Church Boards and Councils will censor a preacher. Preachers censor Sunday School teachers. Bible Colleges censor instructors. I do not know if it is true or not, but at my college we were all led to believe a professor was relieved for teaching what someone deemed an unacceptable theory of how part of the Bible reached its final form. Since the whole student body accepted this it, at least, demonstrates evangelical Christians consider such activity as plausible.

My own experience suggests religious powers censor what they do not like, whether or not the writing contains truth or not.

This happens on a personal level, too. People get in a real twist about homosexuality, condemned as it is in Leviticus (18:22 and 20:13). Blinders go up about everything else that this section in Leviticus commands, however. Don’t wear clothes of mixed material, don’t crossbreed animals, don’t eat rabbit, do not eat meat cooked rare, priests must not have a disability, and treat foreigners well list only some of the laws which people ignore in chapters 11-21.

One explanation of such control and censorship only heightens my dismay. “We don’t want to confuse people.” What!? Alternatives to the official party line must rule out any other view just so the powers in power can keep control without any accountability. This kind of non-Christian attitude cannot find support in Scripture, or common decency for that matter.

For instance, Richard Kearney, author of the recent book, “Anatheism: Returning to God after God” tells of one of his educational experiences with the Dominicans.
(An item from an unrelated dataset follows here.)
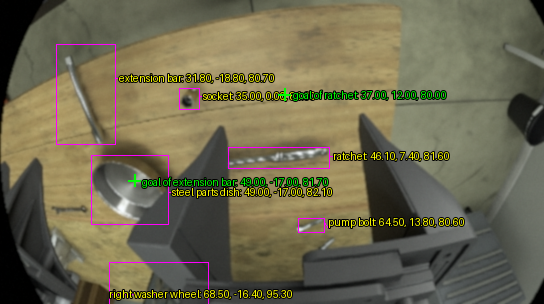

The teacher gave them a list of readings by atheists and philosophers that try to refute that God is real. The assignment involved reading these, and if anyone still believed in God come back and the lessons on Christian theology would begin. Such an act trusts the Spirit, Paraclete, and holds the orthodox position to account. Really tough, but fits living for a God who has created a universe precisely with freewill built into the fabric of it.

I challenge censorship practised by religion, even though it has a long tradition. Personalized censorship of the Bible sends shivers up and down my spines (physical and spiritual). Spiritual maturity means a move toward a more and more radical submission to the authority of God in Jesus, and a move away from human demand to submit to worldly religious power instead.

So, will you censor this or engage with it?